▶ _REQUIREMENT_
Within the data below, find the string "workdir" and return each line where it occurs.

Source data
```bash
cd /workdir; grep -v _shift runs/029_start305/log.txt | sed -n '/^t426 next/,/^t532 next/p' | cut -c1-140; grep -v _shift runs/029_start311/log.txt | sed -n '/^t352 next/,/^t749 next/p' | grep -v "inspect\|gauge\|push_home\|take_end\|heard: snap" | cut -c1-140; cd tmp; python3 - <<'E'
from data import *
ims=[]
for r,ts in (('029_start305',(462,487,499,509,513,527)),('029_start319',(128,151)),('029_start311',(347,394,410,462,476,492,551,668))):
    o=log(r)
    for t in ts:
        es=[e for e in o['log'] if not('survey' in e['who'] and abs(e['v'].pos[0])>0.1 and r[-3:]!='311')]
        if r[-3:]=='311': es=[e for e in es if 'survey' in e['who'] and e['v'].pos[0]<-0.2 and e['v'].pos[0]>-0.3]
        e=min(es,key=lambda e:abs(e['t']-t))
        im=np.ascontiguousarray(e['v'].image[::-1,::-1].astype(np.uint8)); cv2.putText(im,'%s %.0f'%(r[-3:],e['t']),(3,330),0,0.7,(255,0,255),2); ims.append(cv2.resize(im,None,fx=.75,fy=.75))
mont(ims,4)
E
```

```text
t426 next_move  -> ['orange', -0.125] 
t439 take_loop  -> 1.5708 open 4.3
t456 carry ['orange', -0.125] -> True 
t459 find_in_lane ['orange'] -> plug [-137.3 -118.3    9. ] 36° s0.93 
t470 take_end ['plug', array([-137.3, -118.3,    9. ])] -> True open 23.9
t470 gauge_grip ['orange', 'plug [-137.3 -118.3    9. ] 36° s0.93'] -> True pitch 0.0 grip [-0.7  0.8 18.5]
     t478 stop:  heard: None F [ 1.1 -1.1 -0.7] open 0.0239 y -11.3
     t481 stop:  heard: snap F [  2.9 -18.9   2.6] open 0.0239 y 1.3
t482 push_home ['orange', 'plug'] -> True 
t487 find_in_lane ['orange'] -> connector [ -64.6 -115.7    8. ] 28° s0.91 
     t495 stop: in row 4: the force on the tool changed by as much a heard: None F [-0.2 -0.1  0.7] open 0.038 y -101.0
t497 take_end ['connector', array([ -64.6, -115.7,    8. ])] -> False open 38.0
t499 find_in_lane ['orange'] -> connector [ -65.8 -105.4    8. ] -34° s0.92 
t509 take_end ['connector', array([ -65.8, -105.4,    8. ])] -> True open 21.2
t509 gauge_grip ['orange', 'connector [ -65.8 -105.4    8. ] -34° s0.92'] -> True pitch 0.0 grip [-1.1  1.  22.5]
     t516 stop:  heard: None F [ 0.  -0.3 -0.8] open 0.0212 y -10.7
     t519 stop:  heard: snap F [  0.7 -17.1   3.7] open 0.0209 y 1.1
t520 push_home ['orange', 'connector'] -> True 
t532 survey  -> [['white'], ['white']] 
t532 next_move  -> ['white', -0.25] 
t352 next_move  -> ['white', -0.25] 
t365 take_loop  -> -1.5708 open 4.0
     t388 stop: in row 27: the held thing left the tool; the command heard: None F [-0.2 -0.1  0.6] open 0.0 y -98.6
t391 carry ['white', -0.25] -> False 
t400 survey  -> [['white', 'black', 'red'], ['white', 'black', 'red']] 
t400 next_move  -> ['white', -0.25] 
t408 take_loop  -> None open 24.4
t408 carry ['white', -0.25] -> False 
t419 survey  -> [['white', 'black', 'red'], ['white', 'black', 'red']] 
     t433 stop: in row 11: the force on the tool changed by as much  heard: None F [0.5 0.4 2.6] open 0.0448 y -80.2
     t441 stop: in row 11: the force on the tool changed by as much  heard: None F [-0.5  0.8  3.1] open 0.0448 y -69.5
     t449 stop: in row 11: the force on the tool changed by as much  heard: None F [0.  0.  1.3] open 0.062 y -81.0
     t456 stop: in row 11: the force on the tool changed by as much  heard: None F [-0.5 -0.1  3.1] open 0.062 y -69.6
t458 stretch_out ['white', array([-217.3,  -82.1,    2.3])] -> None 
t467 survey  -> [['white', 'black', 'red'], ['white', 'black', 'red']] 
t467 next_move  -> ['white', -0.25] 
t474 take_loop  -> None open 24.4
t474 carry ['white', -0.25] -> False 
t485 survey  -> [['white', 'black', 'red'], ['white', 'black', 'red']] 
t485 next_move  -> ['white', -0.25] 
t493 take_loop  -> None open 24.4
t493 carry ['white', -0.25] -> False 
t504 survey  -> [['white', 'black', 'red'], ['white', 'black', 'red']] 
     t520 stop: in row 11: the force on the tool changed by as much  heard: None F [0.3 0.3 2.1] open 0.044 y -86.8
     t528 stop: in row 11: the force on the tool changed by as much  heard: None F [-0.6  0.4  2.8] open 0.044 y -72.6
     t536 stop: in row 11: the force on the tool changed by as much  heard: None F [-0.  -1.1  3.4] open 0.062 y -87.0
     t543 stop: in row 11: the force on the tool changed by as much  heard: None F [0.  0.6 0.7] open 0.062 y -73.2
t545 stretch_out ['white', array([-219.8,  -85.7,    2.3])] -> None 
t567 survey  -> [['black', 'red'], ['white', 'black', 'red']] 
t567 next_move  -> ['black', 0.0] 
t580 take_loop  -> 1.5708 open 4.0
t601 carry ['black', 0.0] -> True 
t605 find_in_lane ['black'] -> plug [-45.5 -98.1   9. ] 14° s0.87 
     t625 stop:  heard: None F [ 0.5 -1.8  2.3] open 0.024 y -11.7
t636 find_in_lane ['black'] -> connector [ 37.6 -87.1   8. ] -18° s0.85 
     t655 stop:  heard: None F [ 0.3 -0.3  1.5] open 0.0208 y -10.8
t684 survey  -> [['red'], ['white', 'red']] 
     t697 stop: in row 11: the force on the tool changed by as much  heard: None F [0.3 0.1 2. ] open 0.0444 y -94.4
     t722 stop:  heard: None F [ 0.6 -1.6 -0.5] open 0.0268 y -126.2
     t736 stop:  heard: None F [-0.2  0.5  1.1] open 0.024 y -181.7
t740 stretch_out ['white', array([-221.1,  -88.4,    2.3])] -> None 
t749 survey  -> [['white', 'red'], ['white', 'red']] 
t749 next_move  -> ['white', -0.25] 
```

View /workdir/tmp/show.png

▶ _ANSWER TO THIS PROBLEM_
cd /workdir; grep -v _shift runs/029_start305/log.txt | sed -n '/^t426 next/,/^t532 next/p' | cut -c1-140; grep -v _shift runs/029_start311/log.txt | sed -n '/^t352 next/,/^t749 next/p' | grep -v "inspect\|gauge\|push_home\|take_end\|heard: snap" | cut -c1-140; cd tmp; python3 - <<'E'
View /workdir/tmp/show.png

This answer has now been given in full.